Chicago in Spotlight As Host of Eclectic V Foundation Benefit
It’s the first time the Windy City has hosted the annual V Foundation fundraising gala to benefit cancer research and awareness. But don’t expect an old-school, staid black-tie dinner with a $400,000 Bentley auctioned off. The show creators have a different idea.
This past June about 10 members of Chicago’s “Friends of V” committee huddled at a long conference table at One Wacker Drive. It was a regular weekly meetup to pull together some shape — something concrete — for the V Foundation’s annual gala scheduled for Sept. 26, a shrinking 106 days away as member Scott MacDonald, a financial advisor with UBS, nervously counted down. On the speaker phone is Dave Williams, former senior vice president of Whirlpool, weighing in about logistics, the budget and the theme along with five or six other organizers plugged in across the country. At this stage, they still hadn’t nailed a name.
But the group was gelled by larger ideas, namely to initiate a creative, groundbreaking approach to fundraising and awareness about cancer, the second-most-common cause of death impacting a sobering one of every four people. In a 2012 report the American Cancer Society projects 580,350 Americans will die of the disease this year. Those numbers don’t rattle the V Foundation, a torchbearer for cancer research: They've raised more than $100 million since ESPN commentator and former 1983 North Carolina State NCAA champions coach Jimmy Valvano founded its mission in 1993 before succumbing at the tender age of 46.
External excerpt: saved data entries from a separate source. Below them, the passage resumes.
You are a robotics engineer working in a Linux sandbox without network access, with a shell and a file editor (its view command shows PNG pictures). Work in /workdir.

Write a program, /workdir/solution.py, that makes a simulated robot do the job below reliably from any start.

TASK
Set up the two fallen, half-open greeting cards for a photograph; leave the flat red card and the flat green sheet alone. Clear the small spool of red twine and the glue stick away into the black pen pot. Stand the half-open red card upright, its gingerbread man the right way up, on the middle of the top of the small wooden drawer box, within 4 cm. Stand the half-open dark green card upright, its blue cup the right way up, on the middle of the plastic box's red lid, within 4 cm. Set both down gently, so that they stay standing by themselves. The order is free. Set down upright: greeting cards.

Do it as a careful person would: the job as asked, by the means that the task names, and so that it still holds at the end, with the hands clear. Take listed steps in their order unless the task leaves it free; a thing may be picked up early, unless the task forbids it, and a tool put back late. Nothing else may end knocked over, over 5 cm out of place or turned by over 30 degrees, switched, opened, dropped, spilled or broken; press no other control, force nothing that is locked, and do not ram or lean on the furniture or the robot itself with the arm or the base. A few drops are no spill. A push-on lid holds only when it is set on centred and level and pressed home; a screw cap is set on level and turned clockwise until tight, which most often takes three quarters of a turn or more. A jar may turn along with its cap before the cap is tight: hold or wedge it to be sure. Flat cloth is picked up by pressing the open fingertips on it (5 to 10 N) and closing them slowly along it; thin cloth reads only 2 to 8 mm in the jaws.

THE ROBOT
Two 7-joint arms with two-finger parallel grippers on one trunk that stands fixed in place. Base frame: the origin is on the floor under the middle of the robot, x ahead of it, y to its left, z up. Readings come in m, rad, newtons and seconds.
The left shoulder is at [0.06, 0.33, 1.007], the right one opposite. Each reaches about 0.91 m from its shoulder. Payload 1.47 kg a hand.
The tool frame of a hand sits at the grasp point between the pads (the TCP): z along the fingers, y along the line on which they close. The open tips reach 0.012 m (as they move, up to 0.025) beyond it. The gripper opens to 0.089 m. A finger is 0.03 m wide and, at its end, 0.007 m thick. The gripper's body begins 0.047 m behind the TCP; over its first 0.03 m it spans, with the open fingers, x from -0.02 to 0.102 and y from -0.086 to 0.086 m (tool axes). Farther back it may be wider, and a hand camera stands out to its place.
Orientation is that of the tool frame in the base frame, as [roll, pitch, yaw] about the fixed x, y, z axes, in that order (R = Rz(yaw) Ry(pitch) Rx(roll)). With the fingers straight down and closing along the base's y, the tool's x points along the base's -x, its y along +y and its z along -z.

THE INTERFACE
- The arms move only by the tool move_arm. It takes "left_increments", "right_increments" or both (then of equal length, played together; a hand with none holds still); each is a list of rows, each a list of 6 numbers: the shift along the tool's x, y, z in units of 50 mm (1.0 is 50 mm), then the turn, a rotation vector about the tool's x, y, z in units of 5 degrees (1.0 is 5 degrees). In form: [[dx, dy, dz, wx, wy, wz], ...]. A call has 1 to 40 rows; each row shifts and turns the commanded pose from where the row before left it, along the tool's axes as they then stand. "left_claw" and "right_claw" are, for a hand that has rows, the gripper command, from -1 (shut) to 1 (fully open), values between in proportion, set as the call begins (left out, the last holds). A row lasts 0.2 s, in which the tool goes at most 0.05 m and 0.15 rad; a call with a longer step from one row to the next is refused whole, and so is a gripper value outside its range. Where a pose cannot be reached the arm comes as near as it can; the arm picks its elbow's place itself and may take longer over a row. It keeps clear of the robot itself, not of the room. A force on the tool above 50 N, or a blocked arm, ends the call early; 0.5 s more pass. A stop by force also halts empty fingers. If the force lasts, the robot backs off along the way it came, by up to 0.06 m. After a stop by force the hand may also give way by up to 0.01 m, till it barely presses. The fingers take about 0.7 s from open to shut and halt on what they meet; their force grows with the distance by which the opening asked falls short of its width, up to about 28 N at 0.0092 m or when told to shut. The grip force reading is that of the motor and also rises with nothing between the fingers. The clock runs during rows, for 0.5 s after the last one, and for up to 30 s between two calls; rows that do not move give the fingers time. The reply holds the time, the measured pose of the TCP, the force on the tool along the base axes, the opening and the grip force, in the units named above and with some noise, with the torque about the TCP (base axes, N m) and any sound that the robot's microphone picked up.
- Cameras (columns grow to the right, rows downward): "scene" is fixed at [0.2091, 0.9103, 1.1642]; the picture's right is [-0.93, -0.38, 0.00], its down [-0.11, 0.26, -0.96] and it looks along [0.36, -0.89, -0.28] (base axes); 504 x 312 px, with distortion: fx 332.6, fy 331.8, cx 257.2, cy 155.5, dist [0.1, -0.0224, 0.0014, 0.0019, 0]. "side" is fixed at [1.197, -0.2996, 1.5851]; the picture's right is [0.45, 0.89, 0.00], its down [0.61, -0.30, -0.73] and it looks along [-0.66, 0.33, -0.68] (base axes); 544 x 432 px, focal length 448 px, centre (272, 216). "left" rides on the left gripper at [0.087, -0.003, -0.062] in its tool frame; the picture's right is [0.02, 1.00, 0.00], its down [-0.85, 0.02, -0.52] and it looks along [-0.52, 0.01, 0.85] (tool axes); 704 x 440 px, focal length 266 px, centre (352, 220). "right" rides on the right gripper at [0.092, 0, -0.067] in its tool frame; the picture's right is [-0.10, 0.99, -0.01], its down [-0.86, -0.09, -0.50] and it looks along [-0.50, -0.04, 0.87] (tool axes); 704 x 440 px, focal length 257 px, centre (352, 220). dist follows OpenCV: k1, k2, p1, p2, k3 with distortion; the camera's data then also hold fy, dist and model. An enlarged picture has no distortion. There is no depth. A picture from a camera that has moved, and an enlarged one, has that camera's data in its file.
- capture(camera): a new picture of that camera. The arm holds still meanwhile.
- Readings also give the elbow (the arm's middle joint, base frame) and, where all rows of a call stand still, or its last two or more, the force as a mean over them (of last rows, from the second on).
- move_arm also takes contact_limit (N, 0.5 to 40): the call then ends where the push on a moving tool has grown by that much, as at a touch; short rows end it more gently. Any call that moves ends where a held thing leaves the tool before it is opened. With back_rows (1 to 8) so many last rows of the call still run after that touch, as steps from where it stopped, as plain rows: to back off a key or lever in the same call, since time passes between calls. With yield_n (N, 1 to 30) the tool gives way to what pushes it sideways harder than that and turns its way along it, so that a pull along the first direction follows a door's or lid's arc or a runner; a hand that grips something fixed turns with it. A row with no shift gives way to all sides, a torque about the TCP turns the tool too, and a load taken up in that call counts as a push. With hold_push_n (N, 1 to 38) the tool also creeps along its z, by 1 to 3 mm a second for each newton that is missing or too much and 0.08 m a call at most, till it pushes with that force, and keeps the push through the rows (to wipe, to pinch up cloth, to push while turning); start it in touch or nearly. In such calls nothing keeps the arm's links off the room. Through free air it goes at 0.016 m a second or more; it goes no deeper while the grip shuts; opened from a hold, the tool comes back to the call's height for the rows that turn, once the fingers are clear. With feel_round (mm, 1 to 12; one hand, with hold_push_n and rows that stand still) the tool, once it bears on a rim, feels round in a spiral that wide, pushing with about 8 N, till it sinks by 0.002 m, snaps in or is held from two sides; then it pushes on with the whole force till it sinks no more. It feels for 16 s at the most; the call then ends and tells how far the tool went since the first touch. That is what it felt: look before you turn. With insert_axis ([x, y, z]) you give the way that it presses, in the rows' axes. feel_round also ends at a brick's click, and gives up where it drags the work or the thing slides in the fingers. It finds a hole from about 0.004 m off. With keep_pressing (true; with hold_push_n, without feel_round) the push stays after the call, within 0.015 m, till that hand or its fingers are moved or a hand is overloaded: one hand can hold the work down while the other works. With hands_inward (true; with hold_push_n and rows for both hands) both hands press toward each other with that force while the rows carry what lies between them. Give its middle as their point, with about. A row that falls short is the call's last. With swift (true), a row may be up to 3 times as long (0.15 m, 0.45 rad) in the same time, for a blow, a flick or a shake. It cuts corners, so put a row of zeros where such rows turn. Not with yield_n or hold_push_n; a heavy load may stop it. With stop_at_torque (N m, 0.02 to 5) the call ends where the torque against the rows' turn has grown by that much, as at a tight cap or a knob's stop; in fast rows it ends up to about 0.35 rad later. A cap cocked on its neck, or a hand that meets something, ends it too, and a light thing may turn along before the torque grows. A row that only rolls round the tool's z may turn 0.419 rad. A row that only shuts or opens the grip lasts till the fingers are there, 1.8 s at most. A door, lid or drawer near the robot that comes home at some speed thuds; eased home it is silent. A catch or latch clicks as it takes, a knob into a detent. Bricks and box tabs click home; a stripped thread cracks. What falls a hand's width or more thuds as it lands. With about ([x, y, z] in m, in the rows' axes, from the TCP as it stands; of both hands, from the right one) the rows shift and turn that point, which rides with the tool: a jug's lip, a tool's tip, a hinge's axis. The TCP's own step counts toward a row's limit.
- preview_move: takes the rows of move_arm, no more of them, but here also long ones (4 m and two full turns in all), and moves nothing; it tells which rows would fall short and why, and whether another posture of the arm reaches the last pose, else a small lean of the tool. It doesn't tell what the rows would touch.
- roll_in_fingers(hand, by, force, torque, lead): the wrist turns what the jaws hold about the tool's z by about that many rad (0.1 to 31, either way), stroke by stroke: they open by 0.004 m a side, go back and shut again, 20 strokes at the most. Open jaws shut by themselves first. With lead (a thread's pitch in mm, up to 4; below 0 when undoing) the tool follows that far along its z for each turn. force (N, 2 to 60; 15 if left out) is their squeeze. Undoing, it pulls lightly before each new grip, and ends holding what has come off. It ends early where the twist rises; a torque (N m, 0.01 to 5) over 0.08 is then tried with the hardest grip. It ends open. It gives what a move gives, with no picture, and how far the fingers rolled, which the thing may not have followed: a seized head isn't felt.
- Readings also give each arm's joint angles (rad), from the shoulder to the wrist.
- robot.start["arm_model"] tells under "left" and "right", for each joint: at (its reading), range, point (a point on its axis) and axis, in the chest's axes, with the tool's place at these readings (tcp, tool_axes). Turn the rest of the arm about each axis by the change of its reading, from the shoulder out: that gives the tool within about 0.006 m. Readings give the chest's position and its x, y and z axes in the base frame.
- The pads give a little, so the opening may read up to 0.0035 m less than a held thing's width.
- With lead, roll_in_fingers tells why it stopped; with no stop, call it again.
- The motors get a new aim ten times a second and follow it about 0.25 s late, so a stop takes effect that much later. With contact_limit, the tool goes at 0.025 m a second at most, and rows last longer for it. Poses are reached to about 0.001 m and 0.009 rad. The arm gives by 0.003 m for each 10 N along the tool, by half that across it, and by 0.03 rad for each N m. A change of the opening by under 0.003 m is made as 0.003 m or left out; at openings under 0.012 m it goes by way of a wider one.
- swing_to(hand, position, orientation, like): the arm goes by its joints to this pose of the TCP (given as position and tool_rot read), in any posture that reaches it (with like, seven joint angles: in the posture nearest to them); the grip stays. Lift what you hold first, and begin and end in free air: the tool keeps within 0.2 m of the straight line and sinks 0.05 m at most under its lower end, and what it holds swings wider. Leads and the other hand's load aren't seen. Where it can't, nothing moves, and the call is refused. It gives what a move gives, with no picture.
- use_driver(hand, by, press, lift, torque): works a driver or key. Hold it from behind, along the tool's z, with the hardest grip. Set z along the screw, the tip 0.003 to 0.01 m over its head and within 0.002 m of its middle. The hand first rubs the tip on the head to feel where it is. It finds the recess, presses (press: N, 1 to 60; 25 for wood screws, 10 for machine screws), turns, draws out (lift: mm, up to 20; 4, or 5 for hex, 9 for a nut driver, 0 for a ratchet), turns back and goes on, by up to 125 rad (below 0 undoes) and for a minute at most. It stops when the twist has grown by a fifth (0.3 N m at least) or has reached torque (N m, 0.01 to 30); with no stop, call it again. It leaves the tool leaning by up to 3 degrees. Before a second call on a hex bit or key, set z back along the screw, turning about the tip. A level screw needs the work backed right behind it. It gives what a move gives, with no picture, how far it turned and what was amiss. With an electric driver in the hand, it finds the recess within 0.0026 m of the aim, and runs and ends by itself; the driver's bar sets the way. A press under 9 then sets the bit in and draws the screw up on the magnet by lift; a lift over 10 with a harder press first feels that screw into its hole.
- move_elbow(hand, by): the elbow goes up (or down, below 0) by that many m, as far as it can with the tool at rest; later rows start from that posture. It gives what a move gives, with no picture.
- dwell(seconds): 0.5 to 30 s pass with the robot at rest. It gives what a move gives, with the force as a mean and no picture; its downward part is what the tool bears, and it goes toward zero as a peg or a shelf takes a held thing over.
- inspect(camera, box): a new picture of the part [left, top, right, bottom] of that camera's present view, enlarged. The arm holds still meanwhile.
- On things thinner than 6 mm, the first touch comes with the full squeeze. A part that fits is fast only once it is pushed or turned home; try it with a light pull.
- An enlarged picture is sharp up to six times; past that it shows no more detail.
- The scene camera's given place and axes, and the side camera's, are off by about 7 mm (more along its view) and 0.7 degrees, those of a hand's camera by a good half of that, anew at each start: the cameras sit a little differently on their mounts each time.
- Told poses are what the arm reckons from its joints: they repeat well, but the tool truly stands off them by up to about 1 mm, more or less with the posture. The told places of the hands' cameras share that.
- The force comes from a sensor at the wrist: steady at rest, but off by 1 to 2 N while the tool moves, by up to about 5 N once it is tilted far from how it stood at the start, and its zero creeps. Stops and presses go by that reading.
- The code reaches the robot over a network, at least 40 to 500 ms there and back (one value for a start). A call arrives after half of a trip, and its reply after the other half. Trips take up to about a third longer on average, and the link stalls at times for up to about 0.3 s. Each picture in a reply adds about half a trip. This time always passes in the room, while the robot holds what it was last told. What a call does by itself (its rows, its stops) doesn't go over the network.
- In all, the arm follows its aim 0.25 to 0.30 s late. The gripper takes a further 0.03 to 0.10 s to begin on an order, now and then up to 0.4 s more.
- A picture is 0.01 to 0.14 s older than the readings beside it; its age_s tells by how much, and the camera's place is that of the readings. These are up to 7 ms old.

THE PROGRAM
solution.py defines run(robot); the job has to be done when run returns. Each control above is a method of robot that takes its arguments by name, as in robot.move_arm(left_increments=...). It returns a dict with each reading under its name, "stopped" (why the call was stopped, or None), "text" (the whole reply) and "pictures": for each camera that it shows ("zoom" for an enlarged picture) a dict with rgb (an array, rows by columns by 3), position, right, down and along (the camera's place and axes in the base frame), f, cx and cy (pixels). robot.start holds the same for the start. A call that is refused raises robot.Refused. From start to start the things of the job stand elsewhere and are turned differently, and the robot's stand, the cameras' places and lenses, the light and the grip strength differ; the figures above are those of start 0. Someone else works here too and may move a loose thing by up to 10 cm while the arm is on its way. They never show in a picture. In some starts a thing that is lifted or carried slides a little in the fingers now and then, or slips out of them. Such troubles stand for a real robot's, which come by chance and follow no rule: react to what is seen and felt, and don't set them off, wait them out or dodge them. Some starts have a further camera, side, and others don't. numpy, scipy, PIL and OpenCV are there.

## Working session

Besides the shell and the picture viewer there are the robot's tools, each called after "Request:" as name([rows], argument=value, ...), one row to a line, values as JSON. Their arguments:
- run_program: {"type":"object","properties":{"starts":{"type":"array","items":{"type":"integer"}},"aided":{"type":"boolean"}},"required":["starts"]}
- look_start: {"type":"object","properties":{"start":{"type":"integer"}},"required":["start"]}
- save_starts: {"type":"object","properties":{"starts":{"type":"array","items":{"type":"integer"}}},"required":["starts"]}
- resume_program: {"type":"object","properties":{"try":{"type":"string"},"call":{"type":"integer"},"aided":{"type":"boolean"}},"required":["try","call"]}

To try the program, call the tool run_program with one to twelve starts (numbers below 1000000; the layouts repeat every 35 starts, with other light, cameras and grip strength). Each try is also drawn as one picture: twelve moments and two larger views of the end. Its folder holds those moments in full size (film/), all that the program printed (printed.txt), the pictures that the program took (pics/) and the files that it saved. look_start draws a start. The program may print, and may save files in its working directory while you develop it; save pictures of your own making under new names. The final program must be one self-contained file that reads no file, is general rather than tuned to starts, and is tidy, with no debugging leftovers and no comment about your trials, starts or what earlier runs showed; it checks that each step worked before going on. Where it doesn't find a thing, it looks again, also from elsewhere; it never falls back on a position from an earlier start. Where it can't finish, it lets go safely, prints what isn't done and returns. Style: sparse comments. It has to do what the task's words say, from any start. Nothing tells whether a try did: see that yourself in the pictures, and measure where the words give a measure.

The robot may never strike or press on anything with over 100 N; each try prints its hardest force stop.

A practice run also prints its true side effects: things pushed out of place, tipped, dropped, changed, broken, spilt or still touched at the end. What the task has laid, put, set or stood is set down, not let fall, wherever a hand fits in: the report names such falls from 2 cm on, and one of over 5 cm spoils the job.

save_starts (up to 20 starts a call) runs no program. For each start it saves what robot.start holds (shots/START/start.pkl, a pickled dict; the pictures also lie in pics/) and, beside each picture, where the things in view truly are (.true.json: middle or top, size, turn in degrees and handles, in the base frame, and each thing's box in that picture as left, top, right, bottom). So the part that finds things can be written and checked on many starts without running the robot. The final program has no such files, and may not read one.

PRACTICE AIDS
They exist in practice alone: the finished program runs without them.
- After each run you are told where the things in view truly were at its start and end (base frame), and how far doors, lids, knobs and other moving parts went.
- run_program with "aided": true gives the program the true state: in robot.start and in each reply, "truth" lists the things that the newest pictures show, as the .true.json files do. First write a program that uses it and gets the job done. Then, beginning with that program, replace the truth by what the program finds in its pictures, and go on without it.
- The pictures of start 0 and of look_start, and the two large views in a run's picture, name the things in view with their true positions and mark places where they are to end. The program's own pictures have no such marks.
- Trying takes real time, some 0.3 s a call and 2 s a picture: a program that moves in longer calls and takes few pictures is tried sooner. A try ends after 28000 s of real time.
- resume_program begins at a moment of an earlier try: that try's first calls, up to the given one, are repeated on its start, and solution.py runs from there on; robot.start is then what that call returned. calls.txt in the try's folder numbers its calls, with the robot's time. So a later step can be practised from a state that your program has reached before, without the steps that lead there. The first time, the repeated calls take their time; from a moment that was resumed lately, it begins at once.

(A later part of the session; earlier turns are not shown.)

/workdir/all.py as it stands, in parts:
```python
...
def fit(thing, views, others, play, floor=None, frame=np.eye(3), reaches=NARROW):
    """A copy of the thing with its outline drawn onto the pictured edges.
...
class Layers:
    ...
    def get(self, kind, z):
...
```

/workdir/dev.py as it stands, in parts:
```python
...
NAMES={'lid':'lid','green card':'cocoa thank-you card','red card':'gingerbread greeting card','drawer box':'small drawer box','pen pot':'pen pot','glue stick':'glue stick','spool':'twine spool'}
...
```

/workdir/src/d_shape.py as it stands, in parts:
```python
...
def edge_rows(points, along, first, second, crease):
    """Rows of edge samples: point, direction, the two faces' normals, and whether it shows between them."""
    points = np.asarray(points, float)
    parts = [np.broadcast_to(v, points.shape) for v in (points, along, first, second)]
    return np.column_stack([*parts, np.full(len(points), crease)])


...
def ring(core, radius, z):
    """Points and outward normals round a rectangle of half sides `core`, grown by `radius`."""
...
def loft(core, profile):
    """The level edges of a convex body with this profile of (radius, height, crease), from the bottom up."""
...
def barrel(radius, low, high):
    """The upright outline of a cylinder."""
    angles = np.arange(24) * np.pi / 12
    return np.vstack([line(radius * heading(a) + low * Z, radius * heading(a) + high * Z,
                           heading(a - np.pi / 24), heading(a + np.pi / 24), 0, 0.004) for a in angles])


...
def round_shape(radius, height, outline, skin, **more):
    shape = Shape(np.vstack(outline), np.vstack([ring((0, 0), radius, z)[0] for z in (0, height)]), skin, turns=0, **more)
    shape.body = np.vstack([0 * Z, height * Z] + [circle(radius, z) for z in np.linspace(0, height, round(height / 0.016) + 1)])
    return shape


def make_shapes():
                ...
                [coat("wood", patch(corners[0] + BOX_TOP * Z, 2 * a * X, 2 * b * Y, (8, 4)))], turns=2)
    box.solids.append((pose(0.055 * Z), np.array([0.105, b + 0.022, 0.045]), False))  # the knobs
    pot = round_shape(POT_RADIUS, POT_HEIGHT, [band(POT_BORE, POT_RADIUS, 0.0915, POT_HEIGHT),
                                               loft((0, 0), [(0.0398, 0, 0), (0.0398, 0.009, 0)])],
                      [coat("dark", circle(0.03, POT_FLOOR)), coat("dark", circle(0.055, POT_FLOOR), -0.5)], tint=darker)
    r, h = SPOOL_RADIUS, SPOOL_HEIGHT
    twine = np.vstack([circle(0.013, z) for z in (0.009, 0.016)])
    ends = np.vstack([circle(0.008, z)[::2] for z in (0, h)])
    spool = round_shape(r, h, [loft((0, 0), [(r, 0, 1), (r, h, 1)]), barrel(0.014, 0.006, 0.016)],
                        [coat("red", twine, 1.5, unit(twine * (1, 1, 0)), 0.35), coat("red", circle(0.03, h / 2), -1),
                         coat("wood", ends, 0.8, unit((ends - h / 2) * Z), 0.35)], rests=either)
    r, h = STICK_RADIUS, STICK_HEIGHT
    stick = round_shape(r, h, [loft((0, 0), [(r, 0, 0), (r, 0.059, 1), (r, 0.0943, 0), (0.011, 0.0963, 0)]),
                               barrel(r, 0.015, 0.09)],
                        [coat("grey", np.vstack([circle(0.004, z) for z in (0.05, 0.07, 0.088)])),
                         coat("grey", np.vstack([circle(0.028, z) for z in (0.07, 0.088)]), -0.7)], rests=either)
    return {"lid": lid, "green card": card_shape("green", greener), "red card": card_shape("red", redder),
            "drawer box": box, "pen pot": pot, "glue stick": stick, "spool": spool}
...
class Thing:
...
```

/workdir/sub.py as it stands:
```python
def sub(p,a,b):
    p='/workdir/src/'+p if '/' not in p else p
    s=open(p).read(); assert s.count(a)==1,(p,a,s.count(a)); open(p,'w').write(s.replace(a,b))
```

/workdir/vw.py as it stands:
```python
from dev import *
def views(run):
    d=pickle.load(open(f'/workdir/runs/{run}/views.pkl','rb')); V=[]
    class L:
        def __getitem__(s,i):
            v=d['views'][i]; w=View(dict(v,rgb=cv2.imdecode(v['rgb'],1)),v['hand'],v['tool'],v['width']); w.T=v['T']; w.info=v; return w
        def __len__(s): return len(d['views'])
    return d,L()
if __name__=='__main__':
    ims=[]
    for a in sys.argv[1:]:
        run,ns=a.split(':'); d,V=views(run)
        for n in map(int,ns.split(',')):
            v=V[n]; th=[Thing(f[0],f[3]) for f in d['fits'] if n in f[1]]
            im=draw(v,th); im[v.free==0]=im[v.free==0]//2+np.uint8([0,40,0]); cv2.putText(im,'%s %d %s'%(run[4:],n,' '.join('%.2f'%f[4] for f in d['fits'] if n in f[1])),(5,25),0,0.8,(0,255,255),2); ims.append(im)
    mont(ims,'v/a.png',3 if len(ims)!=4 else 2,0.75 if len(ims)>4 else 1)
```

You need money to drive research. But “competing for money gets very, very old,” said Jade Thamasucharit, one of the core team members and director of corporate development with Envisionit Media as his day gig. They wanted to open hearts first. “The dollars will come later,” says a confident Thamasucharit. Still, they need bodies, people immersed in a long-term commitment. The Chicago Chapter has a five-year grass-roots road map to recruit advocates, everyday people — especially millennials and underrepresented groups — to get onboard and engage their communities, their families and friends, as participants in the process of finding a cure. There was some push back, as always when you attempt to square the circle. But how to get there?
The planners wanted to bring art and tech, interactivity elements, with this new face and spirit of fundraising. This event is a start. By August they had the show on its feet, with a name that says it all, and a theme. The UNDEFEATED: A Gala Benefiting Whatever It Takes to Beat Cancer.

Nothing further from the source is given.